Birth mothers often speak of a defining moment in their lives when they experience a stark and harsh realization. Jenna recently called that time “her moment of realization;” others describe that moment more graphically (This is a family blog. I leave it to your imagination!)
Jenna’s “moment” came I believe she said a year or so after her daughter (aka “the Munchkin”) was born and placed for adoption. My moment came at reunion 32 years after my son was relinquished. That revealing moment can and does come at any time – or never.
What happens during that moment of stunning revelation? Several important realizations hit at once. The moment for me was like a violent blow had struck me and suddenly I woke up. I realized how wrong I had been to let my son go, and how much his loss really affected me. I also realized how differently my perception of adoption varied from my reality. In a sense, I felt duped, mostly by society.

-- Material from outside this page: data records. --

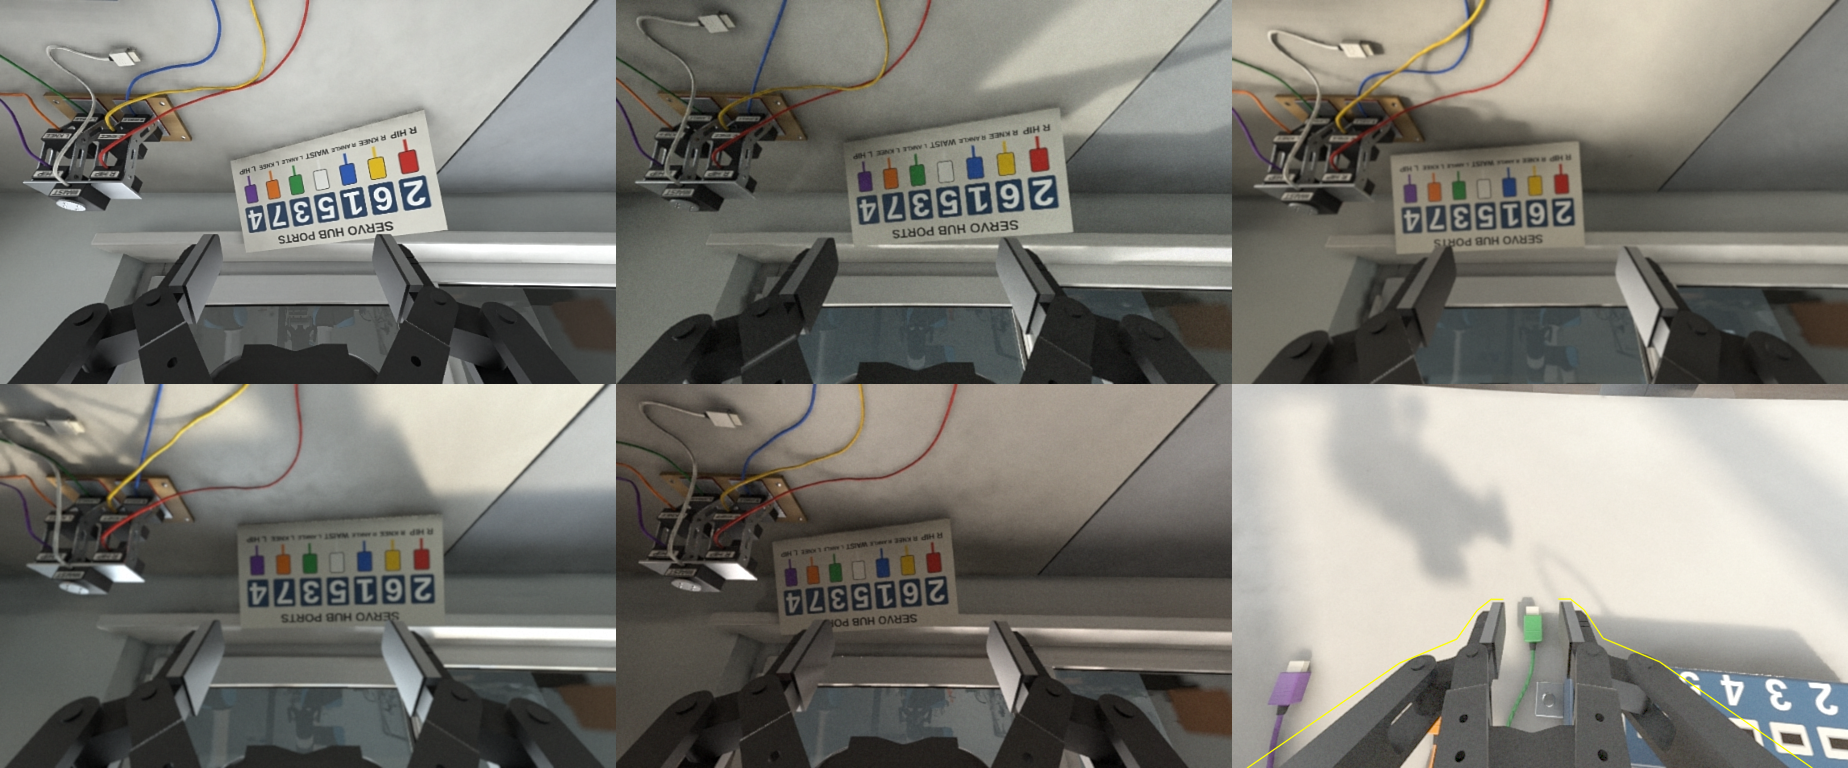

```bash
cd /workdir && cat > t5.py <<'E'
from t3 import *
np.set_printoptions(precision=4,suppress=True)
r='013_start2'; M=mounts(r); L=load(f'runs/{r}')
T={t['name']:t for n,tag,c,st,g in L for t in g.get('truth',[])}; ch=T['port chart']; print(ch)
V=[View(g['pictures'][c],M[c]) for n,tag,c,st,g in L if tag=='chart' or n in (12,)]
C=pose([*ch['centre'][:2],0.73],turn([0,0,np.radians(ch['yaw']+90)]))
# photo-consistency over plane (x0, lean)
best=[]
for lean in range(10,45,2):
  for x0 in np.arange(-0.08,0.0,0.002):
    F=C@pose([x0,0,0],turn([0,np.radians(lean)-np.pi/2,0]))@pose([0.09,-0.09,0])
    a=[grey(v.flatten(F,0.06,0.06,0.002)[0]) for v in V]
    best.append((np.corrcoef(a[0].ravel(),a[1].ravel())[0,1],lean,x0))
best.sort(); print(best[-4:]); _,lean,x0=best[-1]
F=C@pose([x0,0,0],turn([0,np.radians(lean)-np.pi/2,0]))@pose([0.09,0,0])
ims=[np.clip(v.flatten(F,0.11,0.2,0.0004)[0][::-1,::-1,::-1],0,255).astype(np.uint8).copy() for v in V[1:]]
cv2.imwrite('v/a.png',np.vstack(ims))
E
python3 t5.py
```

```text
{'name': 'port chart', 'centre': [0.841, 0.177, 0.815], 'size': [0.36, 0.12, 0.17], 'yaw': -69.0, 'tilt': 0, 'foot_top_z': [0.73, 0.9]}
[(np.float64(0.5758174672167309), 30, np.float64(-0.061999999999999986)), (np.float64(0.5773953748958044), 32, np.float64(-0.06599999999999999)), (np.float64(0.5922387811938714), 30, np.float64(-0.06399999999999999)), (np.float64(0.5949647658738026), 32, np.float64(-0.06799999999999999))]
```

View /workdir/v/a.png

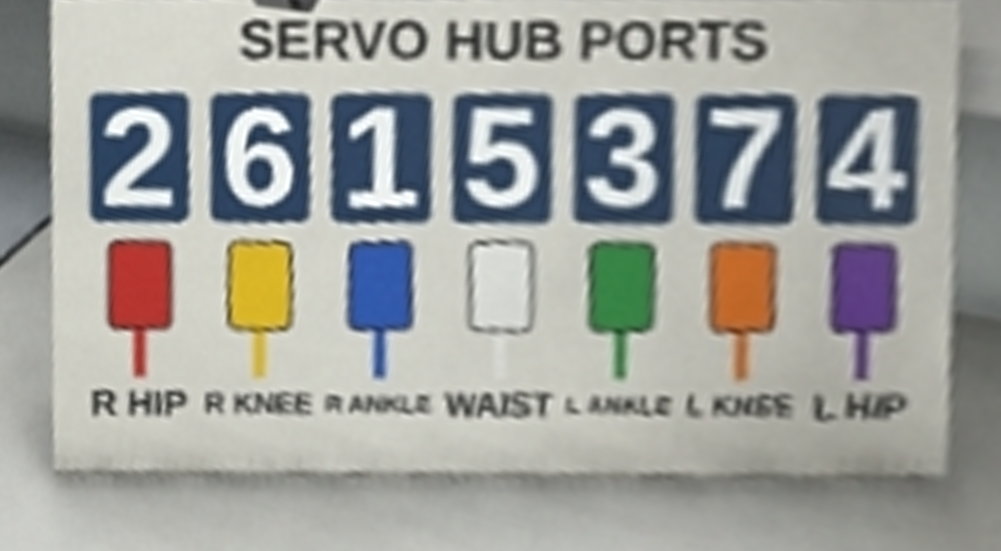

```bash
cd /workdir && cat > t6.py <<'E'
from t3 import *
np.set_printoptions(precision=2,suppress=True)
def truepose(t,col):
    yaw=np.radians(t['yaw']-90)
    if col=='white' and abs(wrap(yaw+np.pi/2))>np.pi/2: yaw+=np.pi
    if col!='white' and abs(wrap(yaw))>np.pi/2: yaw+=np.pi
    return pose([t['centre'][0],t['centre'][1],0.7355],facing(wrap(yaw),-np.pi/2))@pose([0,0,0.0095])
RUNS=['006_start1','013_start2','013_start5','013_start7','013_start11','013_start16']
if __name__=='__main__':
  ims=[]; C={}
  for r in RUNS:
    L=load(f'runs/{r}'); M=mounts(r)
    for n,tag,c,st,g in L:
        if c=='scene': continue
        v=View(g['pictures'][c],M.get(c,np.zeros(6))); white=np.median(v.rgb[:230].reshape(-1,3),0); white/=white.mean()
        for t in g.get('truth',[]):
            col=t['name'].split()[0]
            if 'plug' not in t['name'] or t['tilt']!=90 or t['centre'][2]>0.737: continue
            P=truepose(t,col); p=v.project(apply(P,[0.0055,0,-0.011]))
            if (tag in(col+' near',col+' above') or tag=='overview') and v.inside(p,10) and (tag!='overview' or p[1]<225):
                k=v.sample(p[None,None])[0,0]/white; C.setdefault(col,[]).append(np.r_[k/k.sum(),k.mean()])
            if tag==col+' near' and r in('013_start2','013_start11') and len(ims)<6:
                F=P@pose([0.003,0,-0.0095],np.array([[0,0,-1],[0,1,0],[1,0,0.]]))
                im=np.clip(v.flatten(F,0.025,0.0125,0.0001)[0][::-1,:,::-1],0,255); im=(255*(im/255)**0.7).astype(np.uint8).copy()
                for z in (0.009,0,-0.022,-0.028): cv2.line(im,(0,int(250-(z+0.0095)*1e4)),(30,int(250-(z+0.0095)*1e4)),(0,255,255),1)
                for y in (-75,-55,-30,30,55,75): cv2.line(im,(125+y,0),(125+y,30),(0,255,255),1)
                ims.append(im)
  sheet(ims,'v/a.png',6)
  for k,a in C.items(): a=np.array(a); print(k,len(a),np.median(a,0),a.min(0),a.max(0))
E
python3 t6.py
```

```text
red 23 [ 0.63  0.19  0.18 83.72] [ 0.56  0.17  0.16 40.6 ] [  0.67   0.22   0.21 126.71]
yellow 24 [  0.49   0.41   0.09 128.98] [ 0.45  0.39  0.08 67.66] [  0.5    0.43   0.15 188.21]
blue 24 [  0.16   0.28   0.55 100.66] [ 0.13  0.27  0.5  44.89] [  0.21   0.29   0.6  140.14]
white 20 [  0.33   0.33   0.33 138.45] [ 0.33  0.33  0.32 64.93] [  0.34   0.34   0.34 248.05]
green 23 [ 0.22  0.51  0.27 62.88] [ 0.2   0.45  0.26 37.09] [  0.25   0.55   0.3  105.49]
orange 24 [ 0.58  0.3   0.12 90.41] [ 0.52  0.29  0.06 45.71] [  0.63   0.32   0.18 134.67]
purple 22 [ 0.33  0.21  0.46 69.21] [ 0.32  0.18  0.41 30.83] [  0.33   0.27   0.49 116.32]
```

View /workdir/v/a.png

Not all women have these moments. Some women realize their loss and mourn it from the very beginning. Some of us are slower on the take. For some women, the moment never comes. I have met only a few women who did not realize sometime after the fact that they probably made a huge mistake. Many also felt betrayed and deceived.
I liken the way many birth mothers feel at that moment to how a person feels when they realize that they have been scammed or robbed. They feel taken advantage of, and stupid not to have seen it coming. When that “moment” descends on a first/birth mother, it is a challenge to deal with the feelings that it brings up.
Like many birth moms in my generation, my moment did not come until reunion. For most of us, everything changes after that revelation and we must find ways to accept the harsh reality. That moment can be a stunning blow, and finding ways to deal with it are difficult at best.

e-mail











Mine came in bitty pieces through the first year with little things but reality settling in at about a year post-placement when I tried to search for counseling and no one, including the unethical agency, wanted to help me.
It felt as if the wind was knocked out of me.